Every routing decision is recorded in ~/.fleet-manager/latency.db:
# Recent requests
sqlite3 ~/.fleet-manager/latency.db \
"SELECT model, node_id, latency_ms, status FROM request_traces ORDER BY timestamp DESC LIMIT 10"
# Failures
sqlite3 ~/.fleet-manager/latency.db \
"SELECT model, node_id, error_message FROM request_traces WHERE status='failed' ORDER BY timestamp DESC LIMIT 10"
# Average latency per model
sqlite3 ~/.fleet-manager/latency.db \
"SELECT model, ROUND(AVG(latency_ms)/1000.0, 1) as avg_secs, COUNT(*) as requests \
FROM request_traces WHERE status='completed' GROUP BY model ORDER BY requests DESC"
# Error rate over the last hour
sqlite3 ~/.fleet-manager/latency.db \
"SELECT status, COUNT(*) FROM request_traces \
WHERE timestamp > strftime('%s','now') - 3600 GROUP BY status"
If a node fails before the first chunk, the router re-scores and retries on the next-best node. Up to 2 retries (configurable via FLEET_MAX_RETRIES).
Clients specify backup models: "fallback_models": ["qwen2.5:32b", "qwen2.5:7b"]. The router tries each in order through the full scoring pipeline.
Missing models are automatically pulled to the best available node. Configurable via FLEET_AUTO_PULL (default: true).
Strips unnecessary num_ctx from requests to prevent model reload hangs. Auto-upgrades to a larger loaded model when possible. Configurable via FLEET_CONTEXT_PROTECTION (default: strip).
Send SIGTERM to a node agent:
Background task detects in-flight requests that never completed (connection drops, Ollama crashes) and cleans them up so queues stay accurate.

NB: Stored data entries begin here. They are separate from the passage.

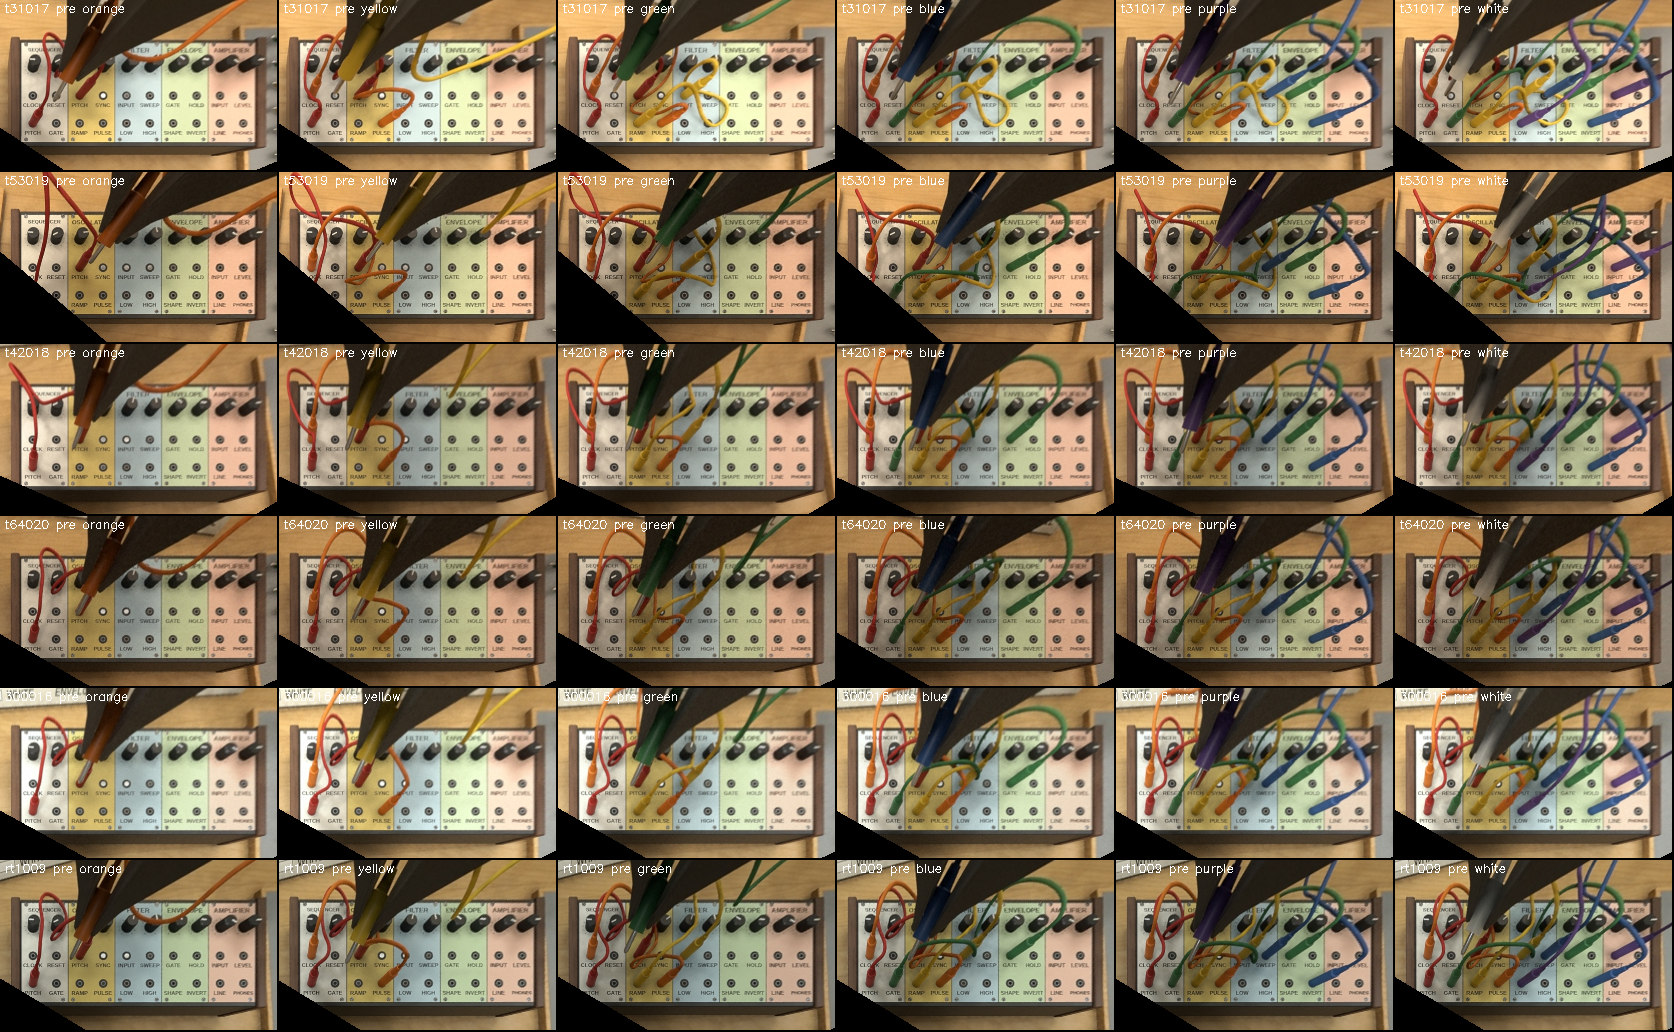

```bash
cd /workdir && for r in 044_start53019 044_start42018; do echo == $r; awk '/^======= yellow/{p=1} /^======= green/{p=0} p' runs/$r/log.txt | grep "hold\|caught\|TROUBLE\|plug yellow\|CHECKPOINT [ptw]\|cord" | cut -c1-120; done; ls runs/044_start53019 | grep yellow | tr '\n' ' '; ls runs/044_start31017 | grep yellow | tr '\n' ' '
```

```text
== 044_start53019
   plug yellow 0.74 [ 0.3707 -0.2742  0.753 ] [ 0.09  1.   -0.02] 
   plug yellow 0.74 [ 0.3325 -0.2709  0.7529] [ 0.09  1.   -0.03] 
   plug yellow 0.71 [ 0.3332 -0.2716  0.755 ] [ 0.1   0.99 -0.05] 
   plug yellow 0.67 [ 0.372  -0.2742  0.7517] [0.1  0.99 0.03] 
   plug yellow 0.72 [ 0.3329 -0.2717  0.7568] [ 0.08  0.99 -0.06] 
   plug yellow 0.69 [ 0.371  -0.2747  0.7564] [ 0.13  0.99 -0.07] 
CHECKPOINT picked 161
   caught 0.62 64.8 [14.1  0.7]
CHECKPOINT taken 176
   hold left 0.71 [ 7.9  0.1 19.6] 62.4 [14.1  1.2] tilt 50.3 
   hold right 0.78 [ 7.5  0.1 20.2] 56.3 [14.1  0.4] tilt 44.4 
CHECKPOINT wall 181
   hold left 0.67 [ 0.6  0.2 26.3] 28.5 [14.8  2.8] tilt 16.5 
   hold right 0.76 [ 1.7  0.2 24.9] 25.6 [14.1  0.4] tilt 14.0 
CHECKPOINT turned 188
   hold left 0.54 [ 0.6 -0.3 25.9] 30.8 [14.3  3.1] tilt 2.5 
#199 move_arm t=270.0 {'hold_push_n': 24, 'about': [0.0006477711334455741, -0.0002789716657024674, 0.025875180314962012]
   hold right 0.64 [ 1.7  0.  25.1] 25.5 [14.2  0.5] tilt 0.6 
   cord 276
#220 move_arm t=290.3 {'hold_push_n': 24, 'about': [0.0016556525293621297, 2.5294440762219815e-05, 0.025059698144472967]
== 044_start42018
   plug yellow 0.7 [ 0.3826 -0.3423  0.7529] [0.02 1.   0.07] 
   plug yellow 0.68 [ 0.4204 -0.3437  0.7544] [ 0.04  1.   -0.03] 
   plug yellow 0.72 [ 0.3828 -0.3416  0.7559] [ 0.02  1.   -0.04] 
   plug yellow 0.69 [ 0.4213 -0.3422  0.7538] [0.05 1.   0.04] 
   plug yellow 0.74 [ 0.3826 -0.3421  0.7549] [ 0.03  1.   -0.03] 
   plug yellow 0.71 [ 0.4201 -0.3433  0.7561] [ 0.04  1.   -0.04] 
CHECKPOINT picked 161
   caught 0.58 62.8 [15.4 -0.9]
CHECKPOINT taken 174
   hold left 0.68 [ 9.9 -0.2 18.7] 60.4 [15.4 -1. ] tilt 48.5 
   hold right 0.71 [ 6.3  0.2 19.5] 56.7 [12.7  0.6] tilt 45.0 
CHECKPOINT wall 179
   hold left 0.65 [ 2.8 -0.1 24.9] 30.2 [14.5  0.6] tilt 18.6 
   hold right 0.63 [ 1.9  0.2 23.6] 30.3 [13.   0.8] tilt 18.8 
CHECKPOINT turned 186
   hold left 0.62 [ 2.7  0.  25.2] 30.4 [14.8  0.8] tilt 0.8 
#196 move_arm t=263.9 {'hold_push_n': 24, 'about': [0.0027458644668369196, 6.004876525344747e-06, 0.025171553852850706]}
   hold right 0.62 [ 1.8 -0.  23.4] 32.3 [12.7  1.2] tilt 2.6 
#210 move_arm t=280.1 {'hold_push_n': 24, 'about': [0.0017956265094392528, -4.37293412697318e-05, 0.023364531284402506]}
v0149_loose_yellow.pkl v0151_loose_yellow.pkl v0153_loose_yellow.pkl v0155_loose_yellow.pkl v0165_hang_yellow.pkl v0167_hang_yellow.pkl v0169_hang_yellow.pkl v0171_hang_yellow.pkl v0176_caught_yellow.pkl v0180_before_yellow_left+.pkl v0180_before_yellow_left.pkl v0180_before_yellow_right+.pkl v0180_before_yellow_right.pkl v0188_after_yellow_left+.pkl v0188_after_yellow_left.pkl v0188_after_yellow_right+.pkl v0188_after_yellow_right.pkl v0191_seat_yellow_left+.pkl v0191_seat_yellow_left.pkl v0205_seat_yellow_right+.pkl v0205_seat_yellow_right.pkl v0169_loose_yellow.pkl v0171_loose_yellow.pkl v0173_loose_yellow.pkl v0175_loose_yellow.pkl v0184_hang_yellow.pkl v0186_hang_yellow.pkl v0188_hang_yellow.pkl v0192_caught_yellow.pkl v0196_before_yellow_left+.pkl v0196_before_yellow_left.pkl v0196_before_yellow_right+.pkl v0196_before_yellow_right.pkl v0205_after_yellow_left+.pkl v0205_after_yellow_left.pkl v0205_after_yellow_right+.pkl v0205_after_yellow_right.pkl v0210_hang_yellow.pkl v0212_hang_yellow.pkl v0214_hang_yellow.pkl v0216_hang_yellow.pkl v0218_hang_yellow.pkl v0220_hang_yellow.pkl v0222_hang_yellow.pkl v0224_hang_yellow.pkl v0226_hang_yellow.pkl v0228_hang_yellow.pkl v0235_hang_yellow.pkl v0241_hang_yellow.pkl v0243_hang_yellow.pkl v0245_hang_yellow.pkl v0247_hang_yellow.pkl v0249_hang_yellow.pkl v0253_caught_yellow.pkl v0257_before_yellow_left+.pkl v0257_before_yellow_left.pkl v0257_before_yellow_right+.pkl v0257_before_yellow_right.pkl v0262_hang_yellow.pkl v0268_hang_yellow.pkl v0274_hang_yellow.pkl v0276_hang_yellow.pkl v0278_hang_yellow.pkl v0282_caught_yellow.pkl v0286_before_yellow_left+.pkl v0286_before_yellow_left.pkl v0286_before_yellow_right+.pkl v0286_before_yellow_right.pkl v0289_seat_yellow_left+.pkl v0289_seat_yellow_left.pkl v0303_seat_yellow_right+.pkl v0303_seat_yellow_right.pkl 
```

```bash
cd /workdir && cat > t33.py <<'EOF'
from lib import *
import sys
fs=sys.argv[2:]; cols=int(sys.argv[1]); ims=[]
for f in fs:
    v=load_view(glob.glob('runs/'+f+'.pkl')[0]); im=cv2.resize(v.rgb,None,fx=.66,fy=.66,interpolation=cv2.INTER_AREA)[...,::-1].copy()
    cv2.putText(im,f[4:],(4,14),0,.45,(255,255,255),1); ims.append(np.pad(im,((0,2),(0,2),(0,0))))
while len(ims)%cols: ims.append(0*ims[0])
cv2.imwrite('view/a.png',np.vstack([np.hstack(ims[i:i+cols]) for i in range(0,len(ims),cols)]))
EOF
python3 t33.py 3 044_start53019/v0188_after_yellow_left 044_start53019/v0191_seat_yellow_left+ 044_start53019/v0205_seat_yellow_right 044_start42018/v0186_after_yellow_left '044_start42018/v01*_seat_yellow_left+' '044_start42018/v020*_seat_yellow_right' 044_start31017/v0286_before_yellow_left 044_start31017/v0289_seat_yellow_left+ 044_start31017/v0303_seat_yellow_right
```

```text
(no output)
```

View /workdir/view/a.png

All settings via environment variables. No config files.
| Variable | Default | What |
|---|---|---|
FLEET_PORT | 11435 | Router listen port |
FLEET_HEARTBEAT_TIMEOUT | 15.0 | Seconds before node is degraded |
FLEET_HEARTBEAT_OFFLINE | 30.0 | Seconds before node is offline |
FLEET_MAX_RETRIES | 2 | Max retry attempts per request |
FLEET_AUTO_PULL | true | Auto-pull missing models |
FLEET_CONTEXT_PROTECTION | strip | Context size protection mode |
FLEET_LOG_LEVEL | DEBUG | JSONL log level |
| Variable | Default | What |
|---|---|---|
FLEET_NODE_ENABLE_CAPACITY_LEARNING | false | Enable adaptive capacity |
FLEET_NODE_DATA_DIR | ~/.fleet-manager | State file directory |
See the full configuration reference for all 44+ variables with tuning guidance.
For best results with a fleet, set these Ollama environment variables on each node:
# In ~/.zshrc (macOS) or ~/.bashrc (Linux)
export OLLAMA_NUM_PARALLEL=2 # Allow 2 concurrent requests
export OLLAMA_KEEP_ALIVE=-1 # Never unload models
export OLLAMA_MAX_LOADED_MODELS=-1 # No limit on loaded models
KEEP_ALIVE=-1 prevents model thrashing. MAX_LOADED_MODELS=-1 lets Ollama manage memory naturally.
All persistent data lives in ~/.fleet-manager/ (configurable via FLEET_DATA_DIR):
~/.fleet-manager/
latency.db # SQLite: traces, latency, usage, benchmarks
logs/
herd.jsonl # Structured logs (daily rotation)
capacity-learner-{node-id}.json # Learned behavioral data (per node)
SQLite uses WAL mode for concurrent read/write. All files are human-readable and can be backed up, queried, or deleted at will.